Front. Microbiol., 10 August 2016 |

Commentary: Phage Therapy of Staphylococcal Chronic Osteomyelitis in Experimental Animal Model

  • Department of Microbiology, The Ohio State University, Mansfield, Ohio, USA

A commentary on
Phage Therapy of Staphylococcal Chronic Osteomyelitis in Experimental Animal Model

by Kishor, C., Mishra, R. R., Saraf, S. K., Kumar, M., Srivastav, A. K., and Nath, G. (2016). Indian J. Med. Res. 143, 87–94. doi: 10.4103/0971-5916.178615

Phage therapy—the use of bacterial viruses as equivalents of antibacterial “drugs”—has been practiced for nearly 100 years. Much, particularly since the 1940s, has taken place in the former Soviet Union. Nevertheless, interest in phage therapy in Western countries has been steadily building since the 1980s. Much of this interest has been in response to growing concerns over antibiotic resistance, though there are concerns, as well, over antibiotic side effects (Langdon et al., 2016). Phage therapy in many cases has been used as a means of treating chronic bacterial infections which may be tolerant to antibiotic treatment rather than necessarily also genetically resistant. This antibiotic tolerance is thought to occur predominantly as a consequence of bacterial growth within biofilms (Olsen, 2015). In practice, however, what is going on is that phage therapy has been used to treat bacterial infections against which antibiotics, often following months or years of treatment, have not been successful (e.g., Rhoads et al., 2009; Wright et al., 2009; Miedzybrodzki et al., 2012).

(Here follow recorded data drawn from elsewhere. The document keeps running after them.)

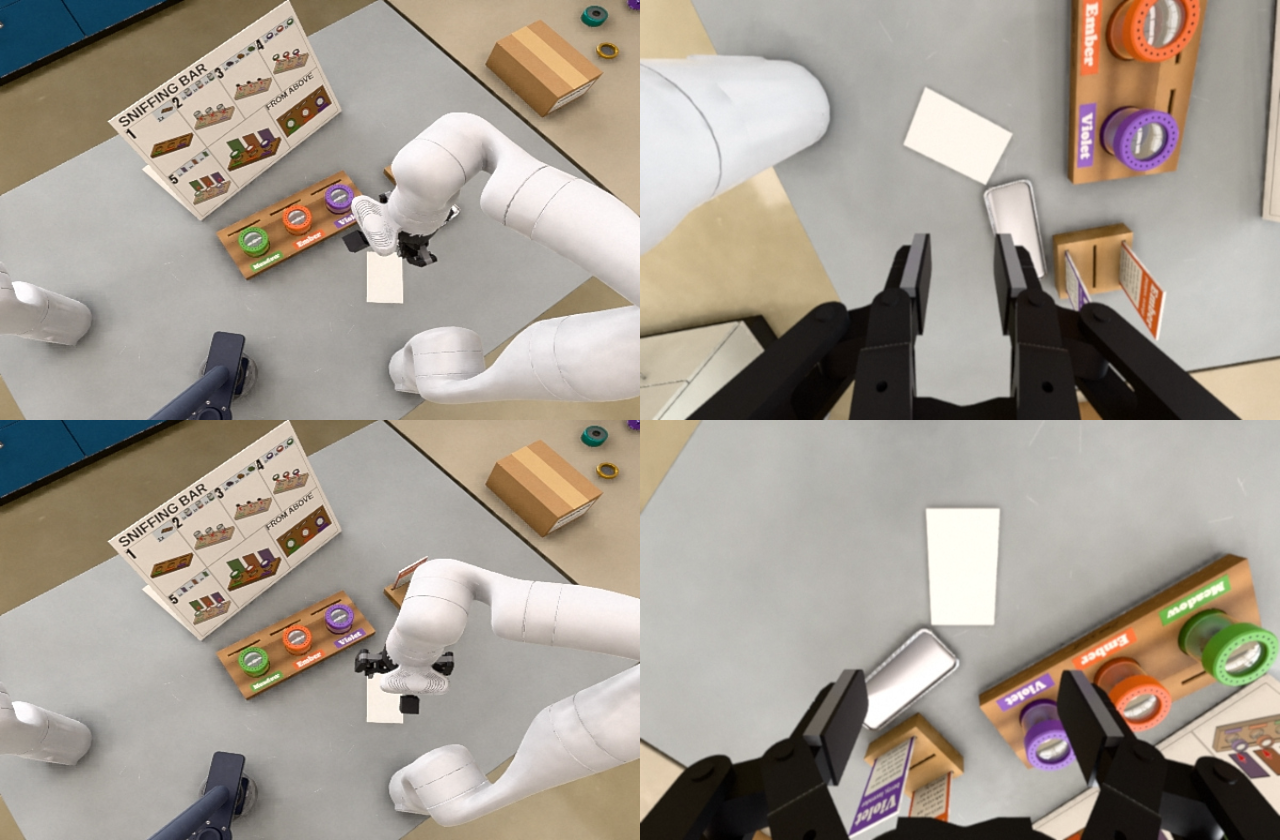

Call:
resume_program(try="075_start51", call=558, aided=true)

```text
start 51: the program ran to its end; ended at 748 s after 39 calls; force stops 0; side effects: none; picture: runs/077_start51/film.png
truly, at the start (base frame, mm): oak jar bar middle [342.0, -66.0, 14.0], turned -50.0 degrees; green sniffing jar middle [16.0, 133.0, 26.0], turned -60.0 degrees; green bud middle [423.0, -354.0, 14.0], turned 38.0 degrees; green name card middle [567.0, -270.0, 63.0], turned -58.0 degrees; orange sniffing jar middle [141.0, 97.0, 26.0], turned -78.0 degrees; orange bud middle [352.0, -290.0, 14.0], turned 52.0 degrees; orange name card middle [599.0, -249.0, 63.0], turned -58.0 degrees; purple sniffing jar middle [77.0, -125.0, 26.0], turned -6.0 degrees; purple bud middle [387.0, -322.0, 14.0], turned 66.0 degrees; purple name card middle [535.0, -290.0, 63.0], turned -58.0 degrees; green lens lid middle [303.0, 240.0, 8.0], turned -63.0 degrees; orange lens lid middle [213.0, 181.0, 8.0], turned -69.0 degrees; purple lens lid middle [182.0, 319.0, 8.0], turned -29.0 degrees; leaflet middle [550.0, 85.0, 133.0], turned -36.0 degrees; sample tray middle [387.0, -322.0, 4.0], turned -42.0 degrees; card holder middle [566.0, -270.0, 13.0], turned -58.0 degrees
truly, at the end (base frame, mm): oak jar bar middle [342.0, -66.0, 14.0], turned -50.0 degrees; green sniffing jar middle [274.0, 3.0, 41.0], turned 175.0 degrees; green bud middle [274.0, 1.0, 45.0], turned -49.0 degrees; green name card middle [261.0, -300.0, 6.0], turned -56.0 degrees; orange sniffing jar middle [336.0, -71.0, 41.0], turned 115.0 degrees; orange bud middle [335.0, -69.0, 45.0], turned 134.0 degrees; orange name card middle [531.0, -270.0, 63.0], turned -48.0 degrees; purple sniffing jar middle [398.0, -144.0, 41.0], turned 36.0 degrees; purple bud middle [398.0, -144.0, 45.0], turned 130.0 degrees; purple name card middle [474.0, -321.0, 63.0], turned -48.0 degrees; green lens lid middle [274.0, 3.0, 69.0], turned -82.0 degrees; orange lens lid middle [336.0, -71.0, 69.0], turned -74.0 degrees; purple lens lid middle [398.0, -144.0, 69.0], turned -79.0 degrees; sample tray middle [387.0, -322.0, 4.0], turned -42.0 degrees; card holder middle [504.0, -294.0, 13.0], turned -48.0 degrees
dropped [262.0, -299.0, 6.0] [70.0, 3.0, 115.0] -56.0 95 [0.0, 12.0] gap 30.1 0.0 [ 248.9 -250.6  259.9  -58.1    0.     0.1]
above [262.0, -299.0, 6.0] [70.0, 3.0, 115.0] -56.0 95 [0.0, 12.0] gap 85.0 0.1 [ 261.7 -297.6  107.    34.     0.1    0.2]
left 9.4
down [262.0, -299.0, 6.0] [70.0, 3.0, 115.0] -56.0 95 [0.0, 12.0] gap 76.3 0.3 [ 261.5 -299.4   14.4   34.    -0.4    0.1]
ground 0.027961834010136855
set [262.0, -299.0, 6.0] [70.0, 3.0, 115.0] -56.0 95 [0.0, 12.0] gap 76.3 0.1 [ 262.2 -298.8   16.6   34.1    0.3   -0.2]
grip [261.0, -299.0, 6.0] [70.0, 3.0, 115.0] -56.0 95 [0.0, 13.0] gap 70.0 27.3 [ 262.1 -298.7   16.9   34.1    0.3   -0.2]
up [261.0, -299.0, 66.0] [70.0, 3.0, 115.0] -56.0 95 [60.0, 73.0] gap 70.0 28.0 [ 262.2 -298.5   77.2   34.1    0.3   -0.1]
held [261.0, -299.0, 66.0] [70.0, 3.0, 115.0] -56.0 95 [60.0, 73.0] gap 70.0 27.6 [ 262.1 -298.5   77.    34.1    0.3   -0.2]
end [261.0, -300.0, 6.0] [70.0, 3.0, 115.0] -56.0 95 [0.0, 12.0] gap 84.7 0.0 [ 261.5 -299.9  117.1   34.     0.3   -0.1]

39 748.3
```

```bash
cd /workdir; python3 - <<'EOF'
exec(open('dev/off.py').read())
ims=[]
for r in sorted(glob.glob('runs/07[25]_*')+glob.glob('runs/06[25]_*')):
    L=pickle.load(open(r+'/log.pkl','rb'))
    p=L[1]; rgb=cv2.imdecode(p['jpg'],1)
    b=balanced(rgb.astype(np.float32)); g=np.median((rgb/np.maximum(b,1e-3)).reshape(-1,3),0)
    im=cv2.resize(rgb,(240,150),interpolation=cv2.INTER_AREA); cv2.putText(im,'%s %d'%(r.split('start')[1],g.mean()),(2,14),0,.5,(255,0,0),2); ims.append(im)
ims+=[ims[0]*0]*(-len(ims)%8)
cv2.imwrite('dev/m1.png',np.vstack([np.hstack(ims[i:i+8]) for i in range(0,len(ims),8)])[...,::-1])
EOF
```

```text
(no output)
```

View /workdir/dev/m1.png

Despite this clinical aspect of phage therapy, pre-clinical studies have not tended to focus experimentally on chronic bacterial infections. There have been exceptions, however, particularly in which a fair amount of time has elapsed between bacterial challenge and start of phage treatment (Table 1). Here I focus on the recent study of Kishor et al. (2016), which employs the longest delay of which I am aware, in an animal model, between bacterial challenge and phage application.


Table 1. Animal models of human phage therapy with treatment delays exceeding 24 h.a

Kishor et al. (2016) present a rabbit model of chronic osteomyelitis caused by a methicillin-resistant isolate of Staphylococcus aureus. Two rabbits were used to test phage cocktail safety (intraperitoneal delivery of ~1011 plaque-forming units), four served as untreated controls, 12 were treated with phages after ~3 weeks, and another four were treated with phages after 6 weeks. Cocktails consisted of seven phages and a total of four doses were applied, 2 days between each. Wounds were prepared thusly (p. 89): “…a 2 cm long incision was made at the lateral aspect of distal end of femur and metaphysial area was exposed. With the help of a hand drill, a 5 mm diameter unicortical defect was created…” Following bacterial inoculation, “The incised area was covered by sterile bandages with one stitch at middle of open area.” Phage treatment by injection into the infected area, with either 3- and 6-week delays, resulted in negative cultures in 15 cases. The 16th was sacrificed for study prior to completion of phage administration.

I have a few minor criticisms of the study, which the authors note is “preliminary.” First, it is difficult to tell just how many bacteria were applied. Second, all control rabbits were sacrificed during week 6, meaning that there were no no-treatment controls for the 6-week-delay experiments. Lastly is the notion of “lysis of bacteria from outside,” which I interpret as reference to “lysis from without” (Abedon, 2011) but which the authors appear to be equating, incorrectly, with the concept of inundation (Payne and Jansen, 2001). Inundation therapy generally is assumed to involve bacteria killing though not necessarily also phage replication nor even bacterial lysis.

A much more substantive concern is that these authors have, in essence, made their reported treatment look too easy. This is not a criticism of the results presented but instead stems from a much more general question of just what constitutes a chronic bacterial infection as typically treated clinically using phage therapy. Thus, does this rabbit osteomyelitis model, impressive as it appears, come close to actually modeling antibiotic-tolerant chronic bacterial infections?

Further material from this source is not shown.